Factors of Engagement

We have identified six factors that are essential to building community support for data-driven solutions. These factors are complementary. Social change initiatives that incorporate each factor will tend to have a greater chance of success.

Organizing for ownership | In many cases, efforts to engage affected communities take place after leaders have designed and launched data-driven initiatives. But engagement should begin earlier so that community members will have an incentive to support the initiative.

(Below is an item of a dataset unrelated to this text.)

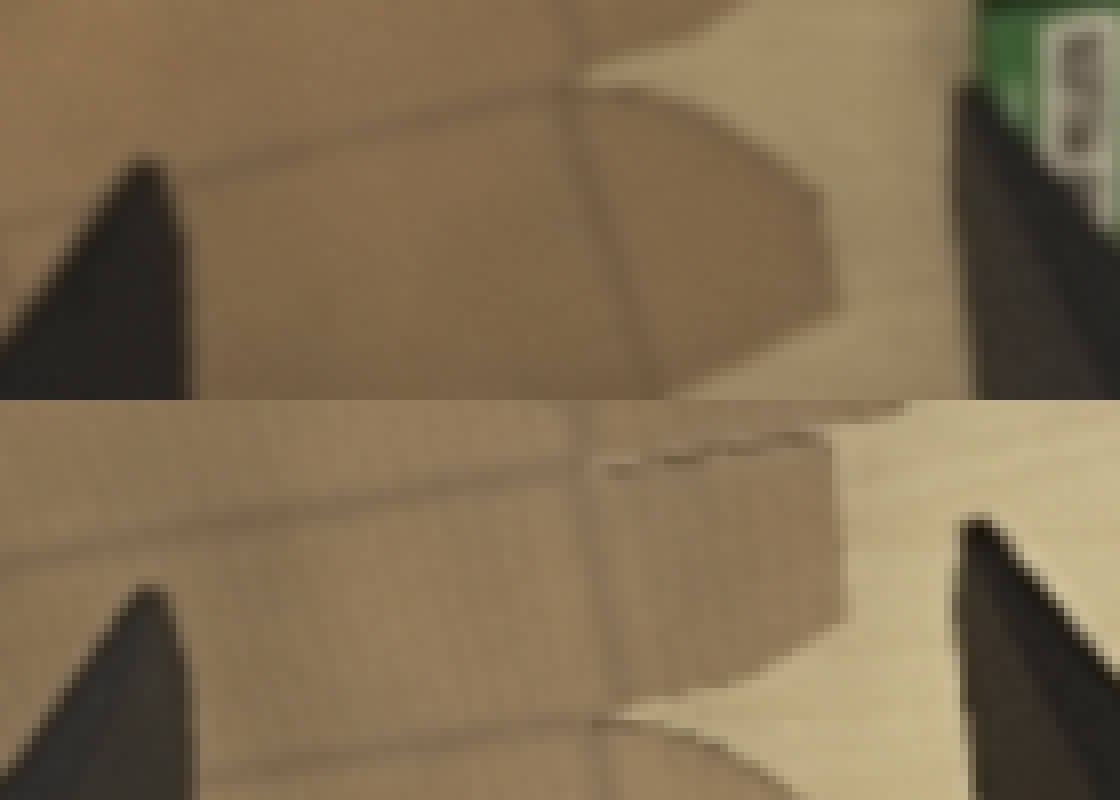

One of the biggest mistakes that social change leaders make is failing to differentiate between mobilizing and organizing. Mobilizing is about recruiting people to support a vision, cause, or program. In this model, a leader or an organization is the subject that makes decisions, and community members are the passive object of those decisions. Organizing, on the other hand, is about cultivating leaders, identifying their interests, and enabling them to lead change. Here, community members are the subject of the work: They collaborate on making decisions. At its best, community engagement involves working with a variety of leaders—those at the grass tops and those at the grass roots—to ensure that an effort has the support necessary for long-term success.

The International Association for Public Participation has developed a spectrum that encompasses various forms of engagement.10 At one end of the spectrum is informing, which might take the form of a mailing or a town-hall meeting in which professional leaders describe a new change effort (and perhaps ask for feedback about it). At the other end of the spectrum is empowerment, which supports true self-determination for participants. One organization that practices empowerment is the Family Independence Initiative (FII) in Oakland, Calif. Instead of focusing on delivery of social services, FII invests in supporting the capacity and ingenuity of poor families. (Through an extensive data-collection process at six pilot sites, FII has demonstrated that participating families can achieve significant economic and social mobility.)

The further an initiative moves toward the empowerment end of the spectrum, the more community members will feel a sense of ownership over it, and the more inclined they will be to advocate for it. Of course, it’s not always possible to operate at the level of full empowerment. But initiative leaders need to be clear about where they are in the spectrum, and they need to deliver the level of engagement they promise.

John McKnight and Jody Kretzmann, co-directors of the Asset- Based Community Development Institute at Northwestern University and authors of the classic community-building guide Building Communities From the Inside Out, argue that too often “experts” undermine the natural leadership and the sense of connectedness that exist in communities as assets for solving problems. At a recent international conference of community builders, McKnight and Kretzmann suggested that when providers work with communities they should ask these questions: “What can community members do best for themselves and each other? What can community members do best if they receive some support from organizations? What can organizations do best for communities that people can’t do for themselves?”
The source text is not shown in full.